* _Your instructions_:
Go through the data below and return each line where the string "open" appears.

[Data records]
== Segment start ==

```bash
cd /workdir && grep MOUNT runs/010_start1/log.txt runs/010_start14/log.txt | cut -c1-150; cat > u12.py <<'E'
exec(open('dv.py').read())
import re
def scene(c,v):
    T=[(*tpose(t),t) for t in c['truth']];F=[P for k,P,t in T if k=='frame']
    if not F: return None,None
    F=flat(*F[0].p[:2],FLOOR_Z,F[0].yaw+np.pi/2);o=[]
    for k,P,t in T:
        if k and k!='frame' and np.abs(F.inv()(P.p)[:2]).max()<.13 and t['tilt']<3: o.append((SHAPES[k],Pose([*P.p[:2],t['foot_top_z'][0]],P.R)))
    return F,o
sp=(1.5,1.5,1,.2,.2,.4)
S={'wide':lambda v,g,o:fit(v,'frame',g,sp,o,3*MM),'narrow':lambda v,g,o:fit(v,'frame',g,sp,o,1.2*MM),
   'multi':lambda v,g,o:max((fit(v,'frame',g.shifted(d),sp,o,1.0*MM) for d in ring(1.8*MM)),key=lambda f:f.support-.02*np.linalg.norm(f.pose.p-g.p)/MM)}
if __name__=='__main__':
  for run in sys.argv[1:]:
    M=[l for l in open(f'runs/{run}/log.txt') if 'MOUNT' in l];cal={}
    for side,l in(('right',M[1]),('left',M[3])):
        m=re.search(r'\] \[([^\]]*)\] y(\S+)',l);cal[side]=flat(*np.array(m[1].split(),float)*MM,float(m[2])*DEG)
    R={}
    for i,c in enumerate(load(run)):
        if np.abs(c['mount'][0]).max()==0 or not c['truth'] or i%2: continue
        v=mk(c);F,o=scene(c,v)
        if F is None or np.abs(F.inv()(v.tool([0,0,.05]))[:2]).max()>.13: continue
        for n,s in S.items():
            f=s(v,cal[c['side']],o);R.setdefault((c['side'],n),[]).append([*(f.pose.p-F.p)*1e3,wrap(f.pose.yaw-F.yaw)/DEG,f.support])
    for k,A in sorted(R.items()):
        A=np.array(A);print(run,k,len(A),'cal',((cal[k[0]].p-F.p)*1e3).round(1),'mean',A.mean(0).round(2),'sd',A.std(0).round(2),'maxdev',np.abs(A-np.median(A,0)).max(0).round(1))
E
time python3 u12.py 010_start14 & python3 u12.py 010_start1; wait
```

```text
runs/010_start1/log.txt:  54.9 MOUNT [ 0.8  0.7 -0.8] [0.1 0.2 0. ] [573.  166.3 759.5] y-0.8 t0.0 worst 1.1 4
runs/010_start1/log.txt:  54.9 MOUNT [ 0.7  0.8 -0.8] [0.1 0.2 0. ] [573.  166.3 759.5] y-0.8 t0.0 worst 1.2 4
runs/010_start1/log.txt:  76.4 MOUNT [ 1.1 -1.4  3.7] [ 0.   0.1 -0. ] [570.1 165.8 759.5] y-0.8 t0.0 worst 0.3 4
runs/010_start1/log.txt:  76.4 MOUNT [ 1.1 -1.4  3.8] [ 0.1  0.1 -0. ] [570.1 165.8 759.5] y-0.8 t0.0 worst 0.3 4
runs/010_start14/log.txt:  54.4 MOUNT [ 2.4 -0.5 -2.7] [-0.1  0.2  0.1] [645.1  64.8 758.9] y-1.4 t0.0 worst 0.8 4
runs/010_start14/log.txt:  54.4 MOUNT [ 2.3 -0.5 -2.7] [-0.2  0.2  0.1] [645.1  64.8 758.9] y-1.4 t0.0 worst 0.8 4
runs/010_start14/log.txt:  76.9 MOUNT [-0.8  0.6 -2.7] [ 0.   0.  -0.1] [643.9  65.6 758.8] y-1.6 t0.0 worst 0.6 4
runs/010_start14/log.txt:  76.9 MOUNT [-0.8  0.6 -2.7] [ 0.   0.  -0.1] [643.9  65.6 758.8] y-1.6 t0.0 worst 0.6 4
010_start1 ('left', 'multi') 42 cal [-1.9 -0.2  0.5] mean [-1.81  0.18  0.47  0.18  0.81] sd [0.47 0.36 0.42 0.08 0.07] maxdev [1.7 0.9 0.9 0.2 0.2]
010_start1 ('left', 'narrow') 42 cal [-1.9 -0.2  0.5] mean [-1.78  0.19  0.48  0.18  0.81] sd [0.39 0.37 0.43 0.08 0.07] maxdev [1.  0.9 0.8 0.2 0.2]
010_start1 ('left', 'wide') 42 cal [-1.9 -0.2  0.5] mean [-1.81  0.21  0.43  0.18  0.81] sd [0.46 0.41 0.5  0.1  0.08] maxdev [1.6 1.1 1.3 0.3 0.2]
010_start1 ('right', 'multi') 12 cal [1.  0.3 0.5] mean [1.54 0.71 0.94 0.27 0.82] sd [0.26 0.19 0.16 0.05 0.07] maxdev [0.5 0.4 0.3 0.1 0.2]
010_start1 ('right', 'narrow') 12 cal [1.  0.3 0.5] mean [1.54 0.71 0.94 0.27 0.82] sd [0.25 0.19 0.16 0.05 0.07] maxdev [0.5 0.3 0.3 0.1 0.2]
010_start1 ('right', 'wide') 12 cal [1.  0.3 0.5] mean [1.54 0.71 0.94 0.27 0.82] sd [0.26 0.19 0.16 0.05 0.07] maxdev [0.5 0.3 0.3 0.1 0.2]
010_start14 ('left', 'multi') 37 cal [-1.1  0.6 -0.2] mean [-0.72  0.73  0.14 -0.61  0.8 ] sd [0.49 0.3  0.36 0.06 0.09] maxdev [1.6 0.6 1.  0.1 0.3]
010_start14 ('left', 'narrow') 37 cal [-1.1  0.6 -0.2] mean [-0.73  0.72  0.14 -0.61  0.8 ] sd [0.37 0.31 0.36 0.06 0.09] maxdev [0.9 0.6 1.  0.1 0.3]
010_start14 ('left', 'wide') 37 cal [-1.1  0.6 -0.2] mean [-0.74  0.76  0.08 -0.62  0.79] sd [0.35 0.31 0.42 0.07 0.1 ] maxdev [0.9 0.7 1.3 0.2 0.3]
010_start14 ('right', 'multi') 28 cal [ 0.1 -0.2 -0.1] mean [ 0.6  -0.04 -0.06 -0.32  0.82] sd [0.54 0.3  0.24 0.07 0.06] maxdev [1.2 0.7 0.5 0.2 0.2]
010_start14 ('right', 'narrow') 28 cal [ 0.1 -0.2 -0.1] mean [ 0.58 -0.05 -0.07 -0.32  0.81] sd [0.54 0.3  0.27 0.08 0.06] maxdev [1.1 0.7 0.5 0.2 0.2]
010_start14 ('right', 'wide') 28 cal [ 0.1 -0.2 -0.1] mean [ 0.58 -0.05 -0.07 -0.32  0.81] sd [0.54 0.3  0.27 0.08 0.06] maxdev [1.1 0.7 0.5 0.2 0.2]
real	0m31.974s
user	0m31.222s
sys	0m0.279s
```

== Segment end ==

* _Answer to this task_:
exec(open('dv.py').read())
    M=[l for l in open(f'runs/{run}/log.txt') if 'MOUNT' in l];cal={}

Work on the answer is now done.